Hosted on home internet connection - bandwidth optimization

I am using nextcloud hosted on my home internet connection running on a raspberry pi. There’s a domain name (cloud.maniarfamily.com) that I’ve routed using DNS to the WAN interface of my home router. I’ve added to only this external domain to trusted domains list in the conf file of NextCloud.

I’ve configured this domain on all systems using nextcloud (mobile, laptop, PC). However, this is inefficient from bandwidth utilization point of view. As my mobile / laptop / PC at home send data to the raspberry pi which hosting nextcloud inside the network by routing it outside and bringing it back inside.

For example a 5 MB file when uploaded shows as 5 MB upload for my mobile phone and 5 MB download for my nextcloud totaling to 10 MB.

Hence my question, is there a way I can configure the internal IP of raspberry pi to the same account so that when I’m on my home network the upload takes place directly to the nextcloud server without being routed outside the home network.
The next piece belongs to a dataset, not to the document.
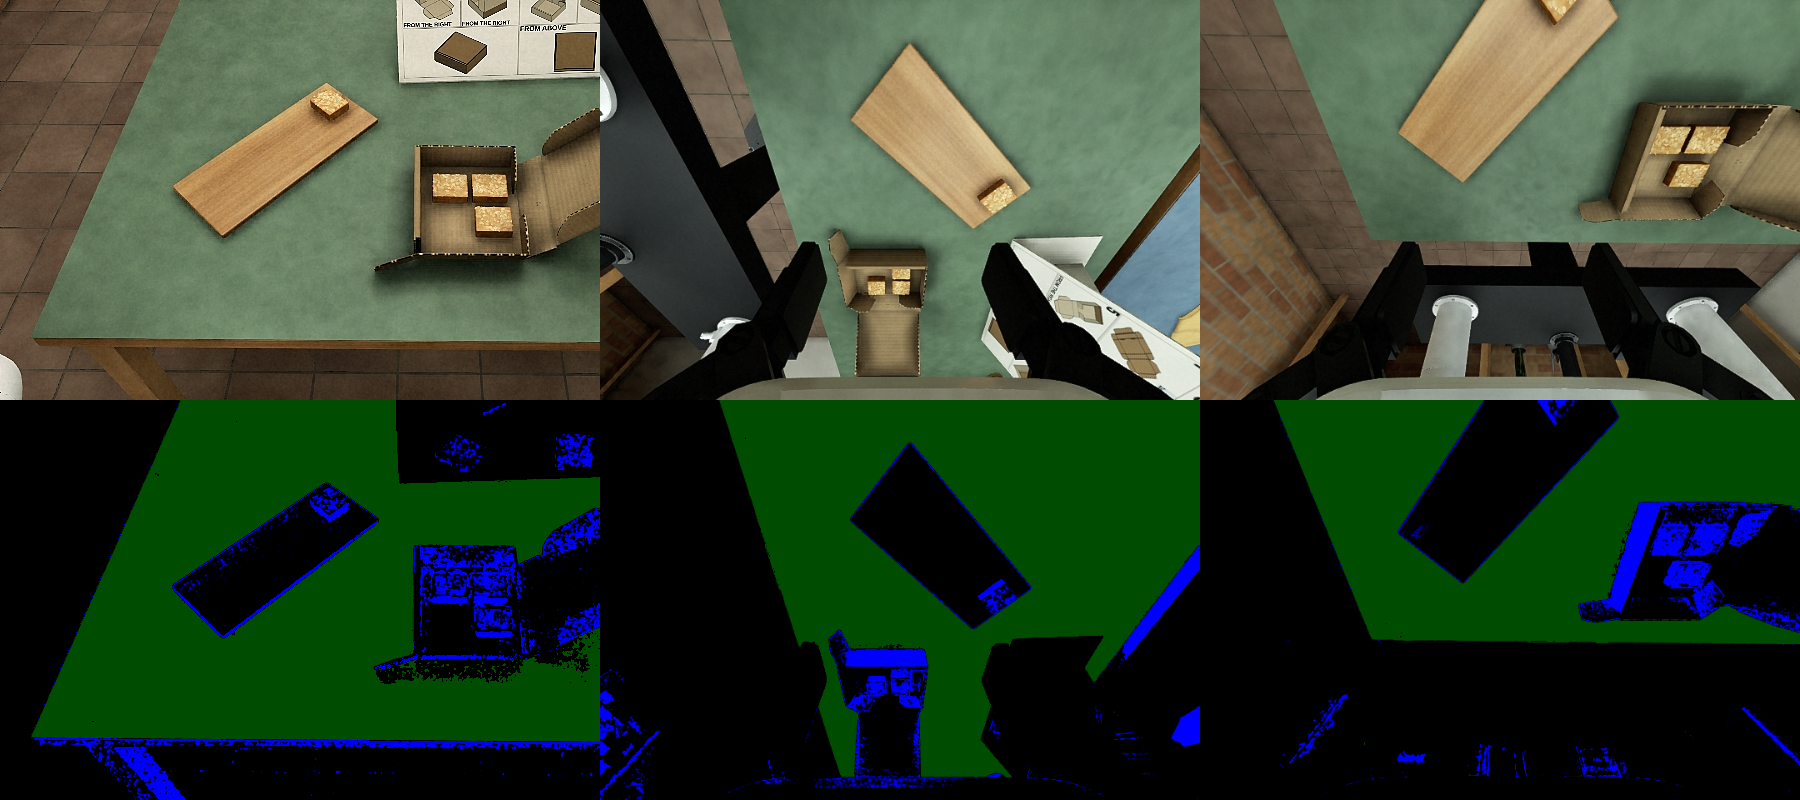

Also, for the same account when I’m outside my home network, the upload takes place via internet?

Nextcloud version : 14.0.3
Operating system and version : RASPBIAN STRETCH LITE
Apache 2.4.25 (Raspbian)
PHP 7.0.30-0+deb9u1

The output of your Nextcloud log in Admin > Logging:
There are no errors except login failure (possible bruteforce / password guessing attempts).

The output of your config.php file in /path/to/nextcloud (make sure you remove any identifiable information!):

<?php
$CONFIG = array (
  'instanceid' => 'redacted',
  'passwordsalt' => 'redacted',
  'secret' => 'redacted',
  'trusted_domains' =>
  array (
    0 => 'cloud.maniarfamily.com',
  ),
  'datadirectory' => 'redacted',
  'dbtype' => 'sqlite3',
  'version' => '14.0.3.0',
  'overwrite.cli.url' => 'http://172.16.xx.xx/nextcloud',
  'installed' => true,

The output of your Apache/nginx/system log in /var/log/____:

** NOT REQUIRED, HENCE NOT PASTED **

I don’t know why some routers are doing it. What you can do is to use your own DNS resolver on your network (e.g. you can install unbound on your raspbi), you can tell to resolve your cloud-hostname to the local ip of your setup, e.g. cloud.myfamily.com -> 192.168.2.2.

Some routers with open software (dd-wrt, …), you can do this on the router itself.